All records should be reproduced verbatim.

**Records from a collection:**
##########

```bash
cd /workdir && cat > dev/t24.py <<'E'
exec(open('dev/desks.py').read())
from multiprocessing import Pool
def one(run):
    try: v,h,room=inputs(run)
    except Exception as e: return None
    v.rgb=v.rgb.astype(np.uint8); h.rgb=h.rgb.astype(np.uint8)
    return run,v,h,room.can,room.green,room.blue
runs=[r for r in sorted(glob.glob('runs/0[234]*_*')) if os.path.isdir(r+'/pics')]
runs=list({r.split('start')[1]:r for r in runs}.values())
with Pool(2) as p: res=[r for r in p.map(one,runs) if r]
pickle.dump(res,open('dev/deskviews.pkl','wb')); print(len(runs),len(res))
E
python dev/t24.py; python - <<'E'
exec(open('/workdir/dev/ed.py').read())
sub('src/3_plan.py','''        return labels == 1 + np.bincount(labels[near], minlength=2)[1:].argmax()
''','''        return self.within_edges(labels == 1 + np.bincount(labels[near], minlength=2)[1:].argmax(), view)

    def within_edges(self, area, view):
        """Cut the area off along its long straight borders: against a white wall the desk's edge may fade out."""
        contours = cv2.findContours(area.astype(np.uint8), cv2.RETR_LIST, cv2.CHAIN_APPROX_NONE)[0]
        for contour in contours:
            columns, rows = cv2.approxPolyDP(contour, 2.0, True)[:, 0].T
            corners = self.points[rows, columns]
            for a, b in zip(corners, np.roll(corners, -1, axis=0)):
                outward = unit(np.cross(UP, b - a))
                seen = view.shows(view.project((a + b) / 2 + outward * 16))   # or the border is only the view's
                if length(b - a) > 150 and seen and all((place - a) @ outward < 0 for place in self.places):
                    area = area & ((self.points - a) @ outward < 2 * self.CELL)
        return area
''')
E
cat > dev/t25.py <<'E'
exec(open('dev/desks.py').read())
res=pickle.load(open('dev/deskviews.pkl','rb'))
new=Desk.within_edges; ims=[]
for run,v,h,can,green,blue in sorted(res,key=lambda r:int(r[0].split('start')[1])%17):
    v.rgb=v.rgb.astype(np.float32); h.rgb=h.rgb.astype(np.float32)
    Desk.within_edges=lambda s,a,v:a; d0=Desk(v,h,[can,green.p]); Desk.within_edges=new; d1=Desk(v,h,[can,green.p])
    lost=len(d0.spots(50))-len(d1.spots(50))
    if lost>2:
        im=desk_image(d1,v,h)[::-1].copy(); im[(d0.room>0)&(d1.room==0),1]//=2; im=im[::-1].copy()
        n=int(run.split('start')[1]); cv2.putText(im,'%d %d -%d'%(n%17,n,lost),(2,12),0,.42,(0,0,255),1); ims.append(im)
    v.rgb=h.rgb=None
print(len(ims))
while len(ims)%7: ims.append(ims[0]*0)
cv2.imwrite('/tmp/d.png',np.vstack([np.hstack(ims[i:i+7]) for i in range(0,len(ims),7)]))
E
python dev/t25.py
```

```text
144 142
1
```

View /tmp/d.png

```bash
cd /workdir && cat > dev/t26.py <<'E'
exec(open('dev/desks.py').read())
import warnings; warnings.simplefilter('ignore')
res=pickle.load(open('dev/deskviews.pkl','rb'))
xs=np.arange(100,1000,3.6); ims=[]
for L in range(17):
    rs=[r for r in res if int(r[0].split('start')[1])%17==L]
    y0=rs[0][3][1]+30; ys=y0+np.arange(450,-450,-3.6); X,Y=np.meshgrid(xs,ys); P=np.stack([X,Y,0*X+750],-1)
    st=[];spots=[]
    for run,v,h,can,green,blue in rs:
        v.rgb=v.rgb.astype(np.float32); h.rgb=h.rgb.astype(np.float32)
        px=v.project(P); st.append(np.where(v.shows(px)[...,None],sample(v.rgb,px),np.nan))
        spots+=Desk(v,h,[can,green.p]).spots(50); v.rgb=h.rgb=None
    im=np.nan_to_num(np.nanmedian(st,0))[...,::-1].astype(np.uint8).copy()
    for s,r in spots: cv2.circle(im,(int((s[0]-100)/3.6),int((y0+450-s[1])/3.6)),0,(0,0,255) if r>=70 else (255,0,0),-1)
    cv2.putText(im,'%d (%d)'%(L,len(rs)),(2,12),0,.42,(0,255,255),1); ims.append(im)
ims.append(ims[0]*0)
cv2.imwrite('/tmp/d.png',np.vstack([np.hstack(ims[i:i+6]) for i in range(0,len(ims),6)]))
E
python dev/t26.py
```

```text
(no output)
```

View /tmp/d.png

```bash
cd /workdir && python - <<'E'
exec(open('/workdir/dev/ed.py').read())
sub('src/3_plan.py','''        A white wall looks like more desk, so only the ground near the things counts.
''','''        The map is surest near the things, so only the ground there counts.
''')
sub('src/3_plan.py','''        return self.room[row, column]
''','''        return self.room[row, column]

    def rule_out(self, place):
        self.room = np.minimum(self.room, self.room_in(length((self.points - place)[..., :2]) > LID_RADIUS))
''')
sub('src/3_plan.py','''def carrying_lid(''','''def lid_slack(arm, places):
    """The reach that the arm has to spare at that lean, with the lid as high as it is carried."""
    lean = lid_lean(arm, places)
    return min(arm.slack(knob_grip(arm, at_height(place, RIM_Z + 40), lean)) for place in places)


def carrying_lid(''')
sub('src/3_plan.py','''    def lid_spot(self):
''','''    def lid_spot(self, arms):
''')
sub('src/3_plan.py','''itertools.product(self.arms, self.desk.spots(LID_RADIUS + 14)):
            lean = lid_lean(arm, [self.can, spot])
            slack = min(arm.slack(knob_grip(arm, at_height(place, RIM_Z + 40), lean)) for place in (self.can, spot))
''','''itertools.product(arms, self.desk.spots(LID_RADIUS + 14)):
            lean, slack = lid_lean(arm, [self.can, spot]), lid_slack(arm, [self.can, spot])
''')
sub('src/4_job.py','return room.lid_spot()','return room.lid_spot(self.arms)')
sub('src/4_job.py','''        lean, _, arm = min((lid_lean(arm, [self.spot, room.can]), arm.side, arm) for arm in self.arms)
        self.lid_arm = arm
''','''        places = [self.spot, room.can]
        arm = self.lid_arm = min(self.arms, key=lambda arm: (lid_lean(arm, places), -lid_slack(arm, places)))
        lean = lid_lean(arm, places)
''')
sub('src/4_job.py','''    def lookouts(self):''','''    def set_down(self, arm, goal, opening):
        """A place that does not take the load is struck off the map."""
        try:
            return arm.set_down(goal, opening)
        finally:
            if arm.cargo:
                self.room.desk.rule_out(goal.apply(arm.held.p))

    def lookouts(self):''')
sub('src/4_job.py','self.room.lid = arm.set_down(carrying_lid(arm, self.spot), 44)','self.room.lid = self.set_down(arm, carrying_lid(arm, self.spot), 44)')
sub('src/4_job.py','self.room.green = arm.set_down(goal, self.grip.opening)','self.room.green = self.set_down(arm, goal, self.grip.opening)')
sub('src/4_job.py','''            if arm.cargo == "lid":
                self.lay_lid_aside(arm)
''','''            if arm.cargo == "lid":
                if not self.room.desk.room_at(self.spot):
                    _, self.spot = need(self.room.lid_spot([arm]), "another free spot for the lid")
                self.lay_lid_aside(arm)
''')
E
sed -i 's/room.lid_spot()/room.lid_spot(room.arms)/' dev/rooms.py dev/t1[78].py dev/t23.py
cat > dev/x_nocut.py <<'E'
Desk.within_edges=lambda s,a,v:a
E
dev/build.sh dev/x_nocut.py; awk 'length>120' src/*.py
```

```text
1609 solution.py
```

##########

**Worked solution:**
```bash
cd /workdir && cat > dev/t24.py <<'E'
exec(open('dev/desks.py').read())
from multiprocessing import Pool
def one(run):
    try: v,h,room=inputs(run)
    except Exception as e: return None
    v.rgb=v.rgb.astype(np.uint8); h.rgb=h.rgb.astype(np.uint8)
    return run,v,h,room.can,room.green,room.blue
runs=[r for r in sorted(glob.glob('runs/0[234]*_*')) if os.path.isdir(r+'/pics')]
runs=list({r.split('start')[1]:r for r in runs}.values())
with Pool(2) as p: res=[r for r in p.map(one,runs) if r]
pickle.dump(res,open('dev/deskviews.pkl','wb')); print(len(runs),len(res))
E
python dev/t24.py; python - <<'E'
exec(open('/workdir/dev/ed.py').read())
sub('src/3_plan.py','''        return labels == 1 + np.bincount(labels[near], minlength=2)[1:].argmax()
''','''        return self.within_edges(labels == 1 + np.bincount(labels[near], minlength=2)[1:].argmax(), view)

    def within_edges(self, area, view):
        """Cut the area off along its long straight borders: against a white wall the desk's edge may fade out."""
        contours = cv2.findContours(area.astype(np.uint8), cv2.RETR_LIST, cv2.CHAIN_APPROX_NONE)[0]
        for contour in contours:
            columns, rows = cv2.approxPolyDP(contour, 2.0, True)[:, 0].T
            corners = self.points[rows, columns]
            for a, b in zip(corners, np.roll(corners, -1, axis=0)):
                outward = unit(np.cross(UP, b - a))
                seen = view.shows(view.project((a + b) / 2 + outward * 16))   # or the border is only the view's
                if length(b - a) > 150 and seen and all((place - a) @ outward < 0 for place in self.places):
                    area = area & ((self.points - a) @ outward < 2 * self.CELL)
        return area
''')
E
cat > dev/t25.py <<'E'
exec(open('dev/desks.py').read())
res=pickle.load(open('dev/deskviews.pkl','rb'))
new=Desk.within_edges; ims=[]
for run,v,h,can,green,blue in sorted(res,key=lambda r:int(r[0].split('start')[1])%17):
    v.rgb=v.rgb.astype(np.float32); h.rgb=h.rgb.astype(np.float32)
    Desk.within_edges=lambda s,a,v:a; d0=Desk(v,h,[can,green.p]); Desk.within_edges=new; d1=Desk(v,h,[can,green.p])
    lost=len(d0.spots(50))-len(d1.spots(50))
    if lost>2:
        im=desk_image(d1,v,h)[::-1].copy(); im[(d0.room>0)&(d1.room==0),1]//=2; im=im[::-1].copy()
        n=int(run.split('start')[1]); cv2.putText(im,'%d %d -%d'%(n%17,n,lost),(2,12),0,.42,(0,0,255),1); ims.append(im)
    v.rgb=h.rgb=None
print(len(ims))
while len(ims)%7: ims.append(ims[0]*0)
cv2.imwrite('/tmp/d.png',np.vstack([np.hstack(ims[i:i+7]) for i in range(0,len(ims),7)]))
E
python dev/t25.py
```

```text
144 142
1
```

View /tmp/d.png

```bash
cd /workdir && cat > dev/t26.py <<'E'
exec(open('dev/desks.py').read())
import warnings; warnings.simplefilter('ignore')
res=pickle.load(open('dev/deskviews.pkl','rb'))
xs=np.arange(100,1000,3.6); ims=[]
for L in range(17):
    rs=[r for r in res if int(r[0].split('start')[1])%17==L]
    y0=rs[0][3][1]+30; ys=y0+np.arange(450,-450,-3.6); X,Y=np.meshgrid(xs,ys); P=np.stack([X,Y,0*X+750],-1)
    st=[];spots=[]
    for run,v,h,can,green,blue in rs:
        v.rgb=v.rgb.astype(np.float32); h.rgb=h.rgb.astype(np.float32)
        px=v.project(P); st.append(np.where(v.shows(px)[...,None],sample(v.rgb,px),np.nan))
        spots+=Desk(v,h,[can,green.p]).spots(50); v.rgb=h.rgb=None
    im=np.nan_to_num(np.nanmedian(st,0))[...,::-1].astype(np.uint8).copy()
    for s,r in spots: cv2.circle(im,(int((s[0]-100)/3.6),int((y0+450-s[1])/3.6)),0,(0,0,255) if r>=70 else (255,0,0),-1)
    cv2.putText(im,'%d (%d)'%(L,len(rs)),(2,12),0,.42,(0,255,255),1); ims.append(im)
ims.append(ims[0]*0)
cv2.imwrite('/tmp/d.png',np.vstack([np.hstack(ims[i:i+6]) for i in range(0,len(ims),6)]))
E
python dev/t26.py
```

```text
(no output)
```

View /tmp/d.png

```bash
cd /workdir && python - <<'E'
exec(open('/workdir/dev/ed.py').read())
sub('src/3_plan.py','''        A white wall looks like more desk, so only the ground near the things counts.
''','''        The map is surest near the things, so only the ground there counts.
''')
sub('src/3_plan.py','''        return self.room[row, column]
''','''        return self.room[row, column]

    def rule_out(self, place):
        self.room = np.minimum(self.room, self.room_in(length((self.points - place)[..., :2]) > LID_RADIUS))
''')
sub('src/3_plan.py','''def carrying_lid(''','''def lid_slack(arm, places):
    """The reach that the arm has to spare at that lean, with the lid as high as it is carried."""
    lean = lid_lean(arm, places)
    return min(arm.slack(knob_grip(arm, at_height(place, RIM_Z + 40), lean)) for place in places)


def carrying_lid(''')
sub('src/3_plan.py','''    def lid_spot(self):
''','''    def lid_spot(self, arms):
''')
sub('src/3_plan.py','''itertools.product(self.arms, self.desk.spots(LID_RADIUS + 14)):
            lean = lid_lean(arm, [self.can, spot])
            slack = min(arm.slack(knob_grip(arm, at_height(place, RIM_Z + 40), lean)) for place in (self.can, spot))
''','''itertools.product(arms, self.desk.spots(LID_RADIUS + 14)):
            lean, slack = lid_lean(arm, [self.can, spot]), lid_slack(arm, [self.can, spot])
''')
sub('src/4_job.py','return room.lid_spot()','return room.lid_spot(self.arms)')
sub('src/4_job.py','''        lean, _, arm = min((lid_lean(arm, [self.spot, room.can]), arm.side, arm) for arm in self.arms)
        self.lid_arm = arm
''','''        places = [self.spot, room.can]
        arm = self.lid_arm = min(self.arms, key=lambda arm: (lid_lean(arm, places), -lid_slack(arm, places)))
        lean = lid_lean(arm, places)
''')
sub('src/4_job.py','''    def lookouts(self):''','''    def set_down(self, arm, goal, opening):
        """A place that does not take the load is struck off the map."""
        try:
            return arm.set_down(goal, opening)
        finally:
            if arm.cargo:
                self.room.desk.rule_out(goal.apply(arm.held.p))

    def lookouts(self):''')
sub('src/4_job.py','self.room.lid = arm.set_down(carrying_lid(arm, self.spot), 44)','self.room.lid = self.set_down(arm, carrying_lid(arm, self.spot), 44)')
sub('src/4_job.py','self.room.green = arm.set_down(goal, self.grip.opening)','self.room.green = self.set_down(arm, goal, self.grip.opening)')
sub('src/4_job.py','''            if arm.cargo == "lid":
                self.lay_lid_aside(arm)
''','''            if arm.cargo == "lid":
                if not self.room.desk.room_at(self.spot):
                    _, self.spot = need(self.room.lid_spot([arm]), "another free spot for the lid")
                self.lay_lid_aside(arm)
''')
E
sed -i 's/room.lid_spot()/room.lid_spot(room.arms)/' dev/rooms.py dev/t1[78].py dev/t23.py
cat > dev/x_nocut.py <<'E'
Desk.within_edges=lambda s,a,v:a
E
dev/build.sh dev/x_nocut.py; awk 'length>120' src/*.py
```

```text
1609 solution.py
```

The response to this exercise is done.